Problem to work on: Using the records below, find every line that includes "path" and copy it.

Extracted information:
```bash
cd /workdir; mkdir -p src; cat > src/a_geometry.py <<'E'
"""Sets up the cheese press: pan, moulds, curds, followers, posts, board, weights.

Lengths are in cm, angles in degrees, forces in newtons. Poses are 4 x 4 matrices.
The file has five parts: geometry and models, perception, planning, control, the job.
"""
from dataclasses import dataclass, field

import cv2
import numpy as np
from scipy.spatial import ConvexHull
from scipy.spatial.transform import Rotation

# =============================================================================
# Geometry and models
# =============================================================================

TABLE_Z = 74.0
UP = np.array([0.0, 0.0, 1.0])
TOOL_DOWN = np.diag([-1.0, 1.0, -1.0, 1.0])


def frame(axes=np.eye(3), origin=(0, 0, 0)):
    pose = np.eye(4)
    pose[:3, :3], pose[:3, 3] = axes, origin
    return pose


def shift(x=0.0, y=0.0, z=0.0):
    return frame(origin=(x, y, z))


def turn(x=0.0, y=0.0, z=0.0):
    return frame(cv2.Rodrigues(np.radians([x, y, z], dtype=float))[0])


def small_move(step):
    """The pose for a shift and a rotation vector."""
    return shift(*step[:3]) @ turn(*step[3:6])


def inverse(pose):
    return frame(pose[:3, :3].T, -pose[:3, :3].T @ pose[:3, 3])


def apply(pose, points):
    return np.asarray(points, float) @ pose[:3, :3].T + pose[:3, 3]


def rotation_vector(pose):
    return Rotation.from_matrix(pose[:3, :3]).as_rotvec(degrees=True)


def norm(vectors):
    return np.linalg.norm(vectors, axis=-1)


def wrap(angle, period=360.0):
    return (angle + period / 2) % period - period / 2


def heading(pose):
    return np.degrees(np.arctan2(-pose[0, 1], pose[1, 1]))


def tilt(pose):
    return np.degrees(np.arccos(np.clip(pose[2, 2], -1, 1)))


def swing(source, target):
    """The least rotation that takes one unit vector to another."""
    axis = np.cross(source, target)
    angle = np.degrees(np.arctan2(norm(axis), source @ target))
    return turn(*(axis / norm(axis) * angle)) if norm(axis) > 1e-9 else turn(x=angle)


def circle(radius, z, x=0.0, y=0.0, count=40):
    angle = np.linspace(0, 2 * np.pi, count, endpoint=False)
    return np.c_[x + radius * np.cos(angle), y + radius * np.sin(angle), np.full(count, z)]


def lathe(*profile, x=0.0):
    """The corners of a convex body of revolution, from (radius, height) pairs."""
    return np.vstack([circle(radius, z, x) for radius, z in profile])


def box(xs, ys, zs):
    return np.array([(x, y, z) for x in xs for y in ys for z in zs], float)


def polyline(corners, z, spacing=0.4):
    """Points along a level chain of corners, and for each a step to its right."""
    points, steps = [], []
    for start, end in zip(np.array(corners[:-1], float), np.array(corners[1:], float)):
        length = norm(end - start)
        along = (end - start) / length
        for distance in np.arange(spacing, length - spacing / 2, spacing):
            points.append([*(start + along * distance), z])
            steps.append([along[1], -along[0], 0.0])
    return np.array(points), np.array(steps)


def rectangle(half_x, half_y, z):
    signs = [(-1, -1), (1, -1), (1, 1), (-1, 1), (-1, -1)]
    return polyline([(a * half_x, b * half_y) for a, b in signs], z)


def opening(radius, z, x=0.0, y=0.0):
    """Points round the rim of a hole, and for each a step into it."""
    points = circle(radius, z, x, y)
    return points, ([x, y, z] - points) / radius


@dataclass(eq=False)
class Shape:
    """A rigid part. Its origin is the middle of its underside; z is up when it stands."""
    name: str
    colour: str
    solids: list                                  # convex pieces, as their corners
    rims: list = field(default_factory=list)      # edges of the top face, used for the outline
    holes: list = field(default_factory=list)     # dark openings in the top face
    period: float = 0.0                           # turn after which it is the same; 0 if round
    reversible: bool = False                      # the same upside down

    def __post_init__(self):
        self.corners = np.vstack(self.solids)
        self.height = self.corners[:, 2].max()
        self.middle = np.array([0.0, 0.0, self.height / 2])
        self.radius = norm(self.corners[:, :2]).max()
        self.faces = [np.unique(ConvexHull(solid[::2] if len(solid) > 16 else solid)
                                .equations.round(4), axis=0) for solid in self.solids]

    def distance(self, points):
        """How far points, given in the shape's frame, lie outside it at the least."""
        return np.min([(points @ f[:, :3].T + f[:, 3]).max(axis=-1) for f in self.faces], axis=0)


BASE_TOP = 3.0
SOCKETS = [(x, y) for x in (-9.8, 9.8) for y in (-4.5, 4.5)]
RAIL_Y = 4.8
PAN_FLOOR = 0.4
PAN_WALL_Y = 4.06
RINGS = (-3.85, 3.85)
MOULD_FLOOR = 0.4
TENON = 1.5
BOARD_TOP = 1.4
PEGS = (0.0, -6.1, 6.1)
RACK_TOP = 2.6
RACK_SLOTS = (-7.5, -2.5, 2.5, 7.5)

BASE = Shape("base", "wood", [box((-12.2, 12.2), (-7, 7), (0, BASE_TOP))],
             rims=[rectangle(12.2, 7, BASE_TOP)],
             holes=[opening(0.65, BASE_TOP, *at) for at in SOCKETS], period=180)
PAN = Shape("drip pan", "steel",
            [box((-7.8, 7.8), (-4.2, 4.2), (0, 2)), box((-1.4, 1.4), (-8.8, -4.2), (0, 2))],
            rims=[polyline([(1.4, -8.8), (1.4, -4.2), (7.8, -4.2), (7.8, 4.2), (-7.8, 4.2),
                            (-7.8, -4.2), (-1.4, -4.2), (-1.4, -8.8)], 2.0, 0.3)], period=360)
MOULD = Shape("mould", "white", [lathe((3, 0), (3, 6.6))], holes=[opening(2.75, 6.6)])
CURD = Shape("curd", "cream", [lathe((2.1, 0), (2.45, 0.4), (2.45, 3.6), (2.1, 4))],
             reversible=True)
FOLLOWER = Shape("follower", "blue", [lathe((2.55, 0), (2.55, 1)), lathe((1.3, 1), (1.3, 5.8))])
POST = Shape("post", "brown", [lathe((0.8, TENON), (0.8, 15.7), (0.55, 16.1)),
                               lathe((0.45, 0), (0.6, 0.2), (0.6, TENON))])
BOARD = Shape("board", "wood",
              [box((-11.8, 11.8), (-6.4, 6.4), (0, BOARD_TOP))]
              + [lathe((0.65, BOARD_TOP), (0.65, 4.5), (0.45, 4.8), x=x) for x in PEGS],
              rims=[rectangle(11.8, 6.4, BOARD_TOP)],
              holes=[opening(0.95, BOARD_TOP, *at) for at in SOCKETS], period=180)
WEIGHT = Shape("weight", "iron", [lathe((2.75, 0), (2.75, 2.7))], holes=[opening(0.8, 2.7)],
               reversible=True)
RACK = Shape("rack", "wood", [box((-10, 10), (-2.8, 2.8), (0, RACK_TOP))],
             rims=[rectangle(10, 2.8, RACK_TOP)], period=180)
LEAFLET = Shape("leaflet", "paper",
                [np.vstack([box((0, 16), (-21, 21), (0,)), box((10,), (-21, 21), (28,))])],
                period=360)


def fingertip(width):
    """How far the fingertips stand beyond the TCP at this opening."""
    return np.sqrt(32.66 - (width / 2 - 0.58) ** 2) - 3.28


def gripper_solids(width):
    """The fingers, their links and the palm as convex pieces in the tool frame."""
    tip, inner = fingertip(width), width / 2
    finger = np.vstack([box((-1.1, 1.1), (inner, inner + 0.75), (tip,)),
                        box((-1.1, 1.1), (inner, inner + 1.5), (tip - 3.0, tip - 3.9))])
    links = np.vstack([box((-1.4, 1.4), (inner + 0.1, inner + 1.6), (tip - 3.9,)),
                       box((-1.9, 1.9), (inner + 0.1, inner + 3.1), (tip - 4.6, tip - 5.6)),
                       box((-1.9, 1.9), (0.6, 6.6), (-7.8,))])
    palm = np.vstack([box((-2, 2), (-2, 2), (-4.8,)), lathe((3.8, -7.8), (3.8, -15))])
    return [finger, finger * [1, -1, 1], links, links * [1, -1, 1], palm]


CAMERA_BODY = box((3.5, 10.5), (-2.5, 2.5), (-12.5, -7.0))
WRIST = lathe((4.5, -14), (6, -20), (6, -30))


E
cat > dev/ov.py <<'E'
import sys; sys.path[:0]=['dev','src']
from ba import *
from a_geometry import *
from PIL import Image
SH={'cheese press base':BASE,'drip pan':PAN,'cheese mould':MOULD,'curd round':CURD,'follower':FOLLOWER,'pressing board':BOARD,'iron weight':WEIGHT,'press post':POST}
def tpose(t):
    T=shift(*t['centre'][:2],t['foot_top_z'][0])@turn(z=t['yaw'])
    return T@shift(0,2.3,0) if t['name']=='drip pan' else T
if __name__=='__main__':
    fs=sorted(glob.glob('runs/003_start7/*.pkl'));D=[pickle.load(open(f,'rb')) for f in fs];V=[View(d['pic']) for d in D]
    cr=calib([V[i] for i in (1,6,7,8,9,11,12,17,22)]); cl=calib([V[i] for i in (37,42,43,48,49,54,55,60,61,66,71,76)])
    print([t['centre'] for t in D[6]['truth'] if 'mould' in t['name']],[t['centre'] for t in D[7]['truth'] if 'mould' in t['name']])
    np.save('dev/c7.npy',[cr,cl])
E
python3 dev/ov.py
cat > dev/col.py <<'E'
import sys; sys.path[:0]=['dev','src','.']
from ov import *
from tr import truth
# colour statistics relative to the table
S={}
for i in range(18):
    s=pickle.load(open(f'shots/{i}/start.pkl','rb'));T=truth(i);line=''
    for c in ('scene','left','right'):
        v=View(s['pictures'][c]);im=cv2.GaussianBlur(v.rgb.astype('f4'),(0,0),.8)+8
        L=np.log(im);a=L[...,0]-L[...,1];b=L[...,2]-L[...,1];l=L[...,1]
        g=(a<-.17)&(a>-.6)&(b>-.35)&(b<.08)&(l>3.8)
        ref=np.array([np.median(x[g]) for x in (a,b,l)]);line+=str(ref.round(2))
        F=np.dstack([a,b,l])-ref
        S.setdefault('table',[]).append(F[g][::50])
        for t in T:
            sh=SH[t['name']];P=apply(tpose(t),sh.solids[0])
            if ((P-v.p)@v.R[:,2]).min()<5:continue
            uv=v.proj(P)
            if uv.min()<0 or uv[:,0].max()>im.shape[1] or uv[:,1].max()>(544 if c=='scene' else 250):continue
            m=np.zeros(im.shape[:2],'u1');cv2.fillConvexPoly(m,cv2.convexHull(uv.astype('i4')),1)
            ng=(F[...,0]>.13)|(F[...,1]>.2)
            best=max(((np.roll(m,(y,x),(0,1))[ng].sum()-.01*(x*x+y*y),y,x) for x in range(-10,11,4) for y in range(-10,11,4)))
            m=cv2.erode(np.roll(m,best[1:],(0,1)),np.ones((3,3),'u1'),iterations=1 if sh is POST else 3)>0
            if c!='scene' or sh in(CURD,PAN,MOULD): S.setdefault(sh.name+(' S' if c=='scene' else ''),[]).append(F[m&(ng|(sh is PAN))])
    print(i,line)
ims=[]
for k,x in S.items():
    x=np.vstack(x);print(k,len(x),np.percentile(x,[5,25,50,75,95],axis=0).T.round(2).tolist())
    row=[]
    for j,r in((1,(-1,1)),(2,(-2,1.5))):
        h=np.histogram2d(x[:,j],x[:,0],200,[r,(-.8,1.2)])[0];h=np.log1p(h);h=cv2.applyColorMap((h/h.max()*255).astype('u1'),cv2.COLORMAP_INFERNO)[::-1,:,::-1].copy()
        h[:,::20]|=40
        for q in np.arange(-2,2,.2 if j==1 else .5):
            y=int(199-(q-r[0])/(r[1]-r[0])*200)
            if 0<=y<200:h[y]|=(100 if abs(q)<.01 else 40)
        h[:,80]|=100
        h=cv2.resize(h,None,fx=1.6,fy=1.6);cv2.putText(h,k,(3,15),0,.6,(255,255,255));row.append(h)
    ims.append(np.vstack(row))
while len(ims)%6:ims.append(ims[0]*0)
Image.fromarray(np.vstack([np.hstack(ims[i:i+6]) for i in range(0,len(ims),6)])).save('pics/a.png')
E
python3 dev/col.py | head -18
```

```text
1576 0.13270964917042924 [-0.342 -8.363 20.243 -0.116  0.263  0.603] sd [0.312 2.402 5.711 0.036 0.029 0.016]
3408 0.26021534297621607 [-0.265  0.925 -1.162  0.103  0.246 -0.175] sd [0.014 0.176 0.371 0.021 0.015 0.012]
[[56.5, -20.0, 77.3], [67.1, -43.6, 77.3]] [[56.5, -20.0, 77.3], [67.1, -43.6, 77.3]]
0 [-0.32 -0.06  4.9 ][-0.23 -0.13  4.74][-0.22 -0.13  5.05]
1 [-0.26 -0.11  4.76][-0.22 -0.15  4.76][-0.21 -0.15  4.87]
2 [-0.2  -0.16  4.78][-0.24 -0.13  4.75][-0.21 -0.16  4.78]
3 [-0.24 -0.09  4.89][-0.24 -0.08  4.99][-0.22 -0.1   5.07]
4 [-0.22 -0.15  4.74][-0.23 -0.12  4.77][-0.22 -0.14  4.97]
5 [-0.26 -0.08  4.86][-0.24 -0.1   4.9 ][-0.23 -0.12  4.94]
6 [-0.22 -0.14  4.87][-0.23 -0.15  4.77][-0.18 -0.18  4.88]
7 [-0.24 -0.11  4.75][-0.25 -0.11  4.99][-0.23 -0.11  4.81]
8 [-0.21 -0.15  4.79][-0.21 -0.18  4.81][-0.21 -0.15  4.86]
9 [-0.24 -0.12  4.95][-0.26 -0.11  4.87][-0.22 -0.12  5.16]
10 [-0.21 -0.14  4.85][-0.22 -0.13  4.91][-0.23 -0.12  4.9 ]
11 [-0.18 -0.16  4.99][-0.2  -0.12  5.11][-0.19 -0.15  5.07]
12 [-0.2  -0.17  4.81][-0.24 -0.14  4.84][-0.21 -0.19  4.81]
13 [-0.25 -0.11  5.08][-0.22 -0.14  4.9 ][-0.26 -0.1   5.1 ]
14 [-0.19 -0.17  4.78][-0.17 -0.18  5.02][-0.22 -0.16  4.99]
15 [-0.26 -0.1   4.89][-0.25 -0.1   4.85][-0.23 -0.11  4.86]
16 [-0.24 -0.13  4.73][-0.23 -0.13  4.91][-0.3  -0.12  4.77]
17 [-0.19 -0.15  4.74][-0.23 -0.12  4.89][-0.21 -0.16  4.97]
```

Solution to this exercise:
import sys; sys.path[:0]=['dev','src']
import sys; sys.path[:0]=['dev','src','.']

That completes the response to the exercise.